Die letzte Prüfung - 2. Kapitel

 

Tragisches Ende einer Abhängigkeit

Am vergangenen Samstagmorgen wurde in einem Hinterhof in der Nähe der Marienkirche der leblose Körper eines jungen Mannes gefunden. Polizeiberichten zufolge wurden bei seiner Leiche keinerlei Ausweise oder sonstige Hinweise auf seine Identität gefunden. Zahlreiche äußerliche Merkmale deuten auf eine exzessive Drogenabhängigkeit hin. Bisher wurde keine Vermisstenanzeige erstattet, die auf sein Profil zutrifft. Die Kriminalpolizei geht aufgrund der bisherigen Erkenntnisse davon aus, dass der Tod auf eine Überdosis der verheerenden Kultdroge Crystal Meth zurückzuführen ist. Die Polizei  Stuttgart ruft Zeugen oder Personen mit Hinweisen dazu auf, sich mit ihr in Verbindung zu setzen.

 

Lukas Schwartz wischte sich eine Träne aus dem Augenwinkel und blickte von dem eineinhalb Jahre alten Zeitungsartikel auf die beiden Kerzen, die vor seinem Wohnzimmerfenster heftig zu flackern begonnen hatten, sich aber kurz darauf wieder beruhigten. Er hatte diese Kerzen für seine verstorbenen Eltern angezündet und fragte sich jetzt, ob er nicht doch eine dritte Kerze dazustellen sollte. Für Valentin, seinen drogensüchtigen Bruder, der vielleicht, genau wie der nicht identifizierte Junkie aus dem Zeitungsbericht, nicht mehr am Leben war.

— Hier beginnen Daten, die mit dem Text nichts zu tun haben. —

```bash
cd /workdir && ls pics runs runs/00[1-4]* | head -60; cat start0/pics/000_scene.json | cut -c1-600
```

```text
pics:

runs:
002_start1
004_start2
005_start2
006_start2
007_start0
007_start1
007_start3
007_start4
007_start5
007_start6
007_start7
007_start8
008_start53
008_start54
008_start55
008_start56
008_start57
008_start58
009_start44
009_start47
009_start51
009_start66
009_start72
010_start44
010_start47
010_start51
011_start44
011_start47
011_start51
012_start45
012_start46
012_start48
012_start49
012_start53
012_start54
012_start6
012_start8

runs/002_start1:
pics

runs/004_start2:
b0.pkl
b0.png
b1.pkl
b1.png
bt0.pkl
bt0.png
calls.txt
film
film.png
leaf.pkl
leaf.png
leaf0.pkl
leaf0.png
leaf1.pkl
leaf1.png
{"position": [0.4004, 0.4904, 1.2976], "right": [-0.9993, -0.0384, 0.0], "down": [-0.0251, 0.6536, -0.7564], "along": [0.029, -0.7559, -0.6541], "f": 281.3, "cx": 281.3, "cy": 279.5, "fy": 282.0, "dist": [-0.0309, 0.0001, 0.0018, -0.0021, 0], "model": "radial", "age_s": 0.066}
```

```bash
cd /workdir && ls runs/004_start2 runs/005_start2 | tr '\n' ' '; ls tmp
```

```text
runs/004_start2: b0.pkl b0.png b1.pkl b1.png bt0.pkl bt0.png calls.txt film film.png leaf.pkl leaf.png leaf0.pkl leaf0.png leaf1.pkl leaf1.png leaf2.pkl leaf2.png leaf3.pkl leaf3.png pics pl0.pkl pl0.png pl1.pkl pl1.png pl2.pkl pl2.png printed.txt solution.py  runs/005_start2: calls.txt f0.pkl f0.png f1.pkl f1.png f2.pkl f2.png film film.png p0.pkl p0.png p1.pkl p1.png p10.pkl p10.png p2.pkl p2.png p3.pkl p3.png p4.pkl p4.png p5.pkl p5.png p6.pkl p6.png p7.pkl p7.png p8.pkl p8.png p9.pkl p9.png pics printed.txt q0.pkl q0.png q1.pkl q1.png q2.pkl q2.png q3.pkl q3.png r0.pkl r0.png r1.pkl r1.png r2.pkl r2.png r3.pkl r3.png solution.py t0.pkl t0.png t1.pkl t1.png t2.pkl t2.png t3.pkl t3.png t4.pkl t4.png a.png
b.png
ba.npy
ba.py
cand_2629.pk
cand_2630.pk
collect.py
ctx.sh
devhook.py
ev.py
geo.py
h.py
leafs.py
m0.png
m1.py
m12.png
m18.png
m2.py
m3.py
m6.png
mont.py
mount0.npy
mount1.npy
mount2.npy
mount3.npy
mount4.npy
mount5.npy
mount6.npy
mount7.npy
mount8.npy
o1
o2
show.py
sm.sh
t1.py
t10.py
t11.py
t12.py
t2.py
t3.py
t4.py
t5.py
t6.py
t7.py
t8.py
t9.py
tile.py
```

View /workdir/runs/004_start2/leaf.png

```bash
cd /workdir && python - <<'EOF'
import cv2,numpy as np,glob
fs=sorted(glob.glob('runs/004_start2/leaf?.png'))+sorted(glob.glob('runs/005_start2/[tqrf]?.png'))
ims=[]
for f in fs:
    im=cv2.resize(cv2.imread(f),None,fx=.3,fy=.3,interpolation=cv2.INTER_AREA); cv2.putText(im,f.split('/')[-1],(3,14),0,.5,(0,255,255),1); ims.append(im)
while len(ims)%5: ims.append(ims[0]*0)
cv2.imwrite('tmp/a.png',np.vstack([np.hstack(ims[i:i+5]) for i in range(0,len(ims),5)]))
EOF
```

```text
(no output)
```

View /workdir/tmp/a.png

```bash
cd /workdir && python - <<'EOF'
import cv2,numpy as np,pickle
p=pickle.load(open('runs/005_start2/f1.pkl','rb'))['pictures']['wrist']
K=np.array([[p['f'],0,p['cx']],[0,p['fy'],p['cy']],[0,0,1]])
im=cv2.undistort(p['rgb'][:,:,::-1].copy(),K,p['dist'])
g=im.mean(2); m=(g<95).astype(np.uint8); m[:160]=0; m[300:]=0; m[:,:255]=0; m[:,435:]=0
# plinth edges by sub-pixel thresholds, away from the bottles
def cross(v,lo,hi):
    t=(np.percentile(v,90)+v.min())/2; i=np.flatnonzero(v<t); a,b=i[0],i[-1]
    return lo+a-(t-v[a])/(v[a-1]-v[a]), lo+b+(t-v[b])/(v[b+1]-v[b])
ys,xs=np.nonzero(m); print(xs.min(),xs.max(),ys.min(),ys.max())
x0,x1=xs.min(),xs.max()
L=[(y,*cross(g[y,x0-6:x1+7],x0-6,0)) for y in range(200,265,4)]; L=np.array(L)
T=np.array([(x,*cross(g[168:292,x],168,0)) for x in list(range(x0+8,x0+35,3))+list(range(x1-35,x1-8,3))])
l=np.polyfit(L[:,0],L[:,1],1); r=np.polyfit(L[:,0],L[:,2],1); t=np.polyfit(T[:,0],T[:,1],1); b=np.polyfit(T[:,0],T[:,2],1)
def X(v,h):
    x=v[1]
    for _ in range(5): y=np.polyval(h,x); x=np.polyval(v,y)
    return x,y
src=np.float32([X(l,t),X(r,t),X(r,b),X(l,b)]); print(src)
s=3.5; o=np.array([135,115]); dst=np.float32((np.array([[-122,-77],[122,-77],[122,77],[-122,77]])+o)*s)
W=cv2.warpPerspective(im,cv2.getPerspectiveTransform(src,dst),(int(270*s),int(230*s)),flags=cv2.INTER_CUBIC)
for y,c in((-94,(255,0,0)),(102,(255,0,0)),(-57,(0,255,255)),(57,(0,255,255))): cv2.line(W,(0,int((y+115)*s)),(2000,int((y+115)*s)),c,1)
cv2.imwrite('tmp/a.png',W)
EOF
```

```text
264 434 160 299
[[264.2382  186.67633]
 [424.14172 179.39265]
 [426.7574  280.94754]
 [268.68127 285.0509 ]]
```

Seit achtzehn Monaten hoffte Lukas auf ein Lebenszeichen seines kleinen Bruders, erhielt aber keins. Kein Wunder, ihre Wege hatten sich nach einem heftigen Streit getrennt. Seitdem sammelte er Zeitungsberichte über Drogentote, verfolgte jede Spur, die ihn zu Valentin führen könnte, und ständig rechnete er damit, seinen Bruder in einer Leichenhalle oder tot in der Gosse wiederzufinden. Todesursache: der goldene Schuss.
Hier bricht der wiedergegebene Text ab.